Я дара речи лишилась от такого рассказа. Брум, вот смутьян! Оседлал Зоркого и теперь разъезжает на нём по Сульмару и пугает прохожих. Да ещё проклинает! Вот найду, устрою ему головомойку.
– Куда он убежал?
– Кто? – спросила Минтукав.
– Пёс.
– А, собачка. Так кто её знает? Вроде в сторону реки, на окраину. А, наверное, она побежала к охотничьей базе. Что там ещё у реки может быть интересного?
– А как туда пройти?
– Что, тоже хочешь на говорящую собачку посмотреть? – понимающе улыбнулась Минтукав. – Так это, со двора выйдешь на дорогу, чуть вперёд пройди и направо. Так и иди до реки. Два двухэтажных дома сразу увидишь. Это охотничья база. Только осторожна будь. На той неделе мужики всей толпой ходили в лес, искали медведя-подранка. Он ведь наших и соседских собак поел, ещё в дома ломился. Всё, задрали его, а шкуру на базу принесли. Теперь дух убитого медведя там обитает, отомстить хочет.
– Кому отомстить? – растерялась я от такого странного рассказа.

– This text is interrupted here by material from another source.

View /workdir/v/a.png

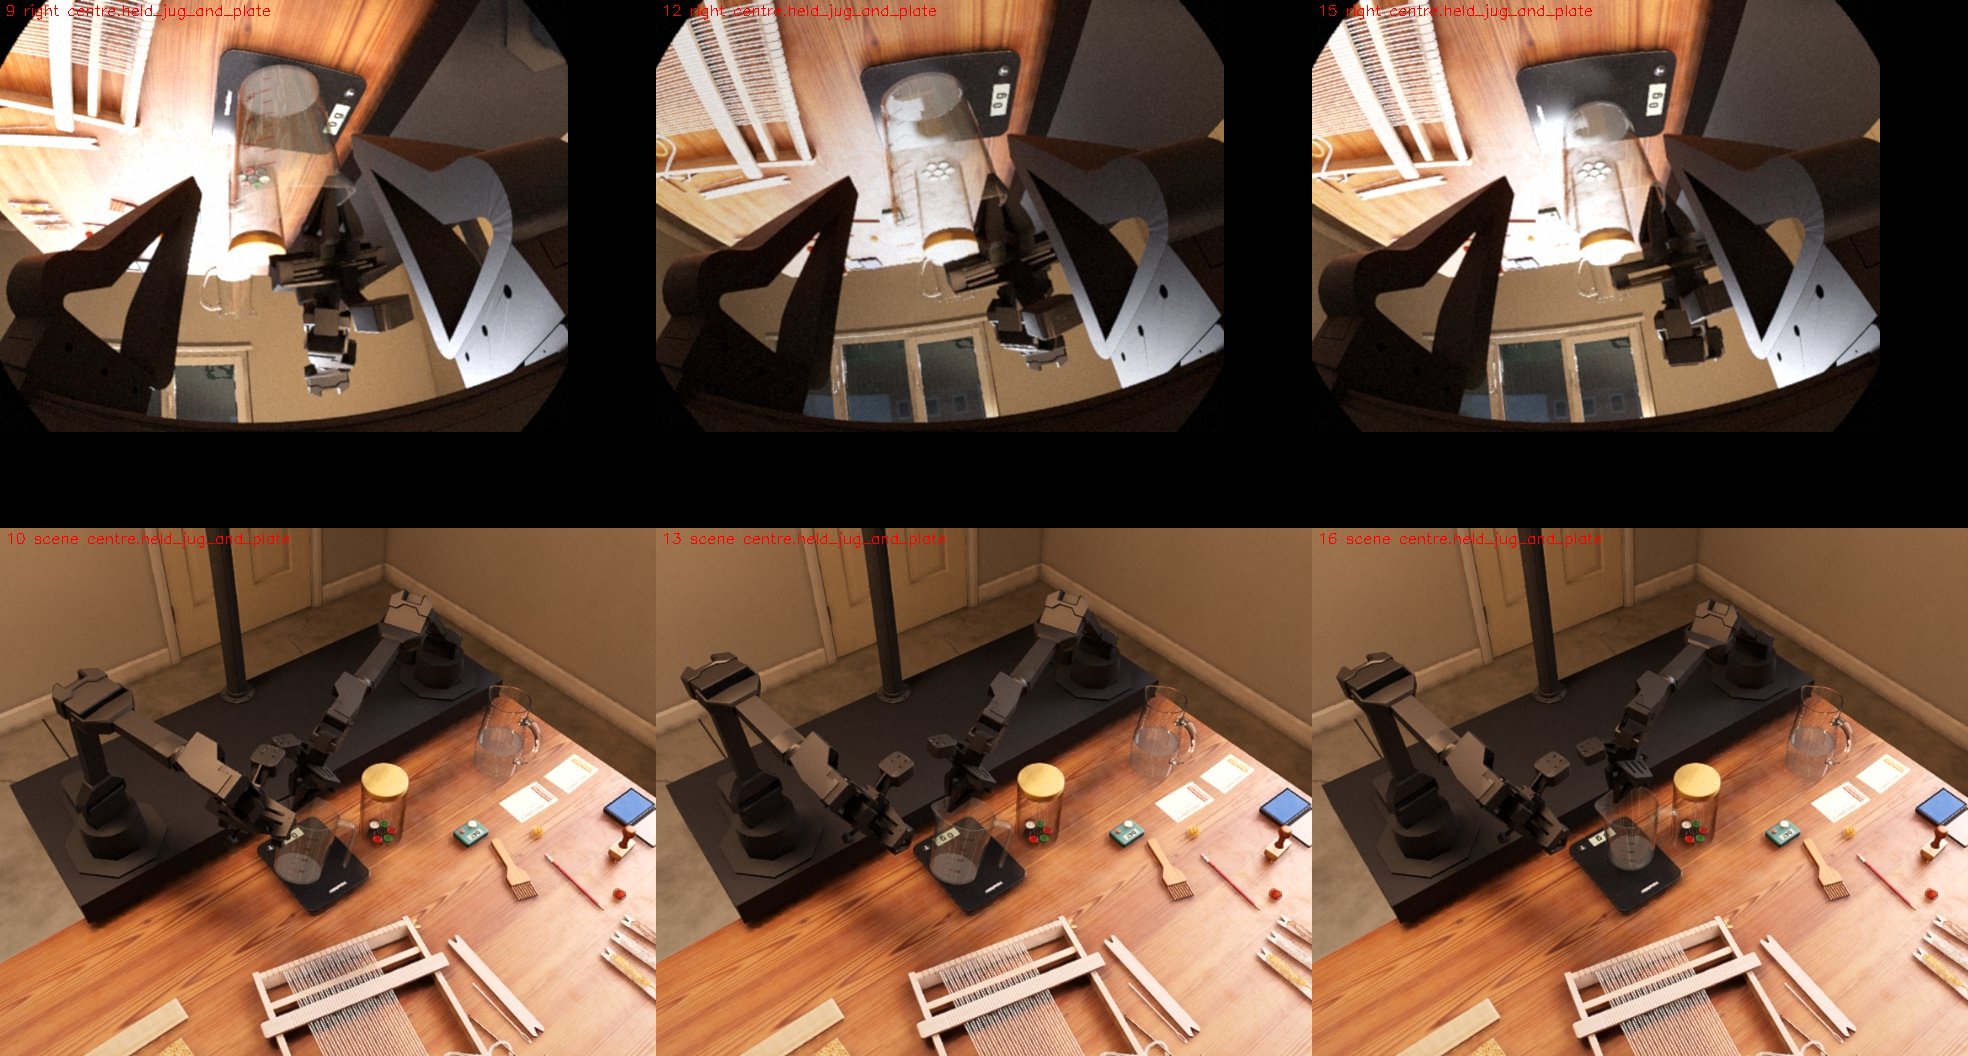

– Так охотникам, которые его убили. Ты если шкуру ту увидишь, скажи духу-медведю, это не из-за тебя он помер. Он ведь подслеповат, не видит ничего, ещё не разберёт, кто ты есть, и навредит как-нибудь.
– А что сказать?
– Скажи, что не ты его обидела, это всё пограничники, они его сгубили и рыбу у него отняли, потому он голодный всё лето и ходил. Пусть дух-медведь на них осерчает. Совсем от них житья нет, извергов.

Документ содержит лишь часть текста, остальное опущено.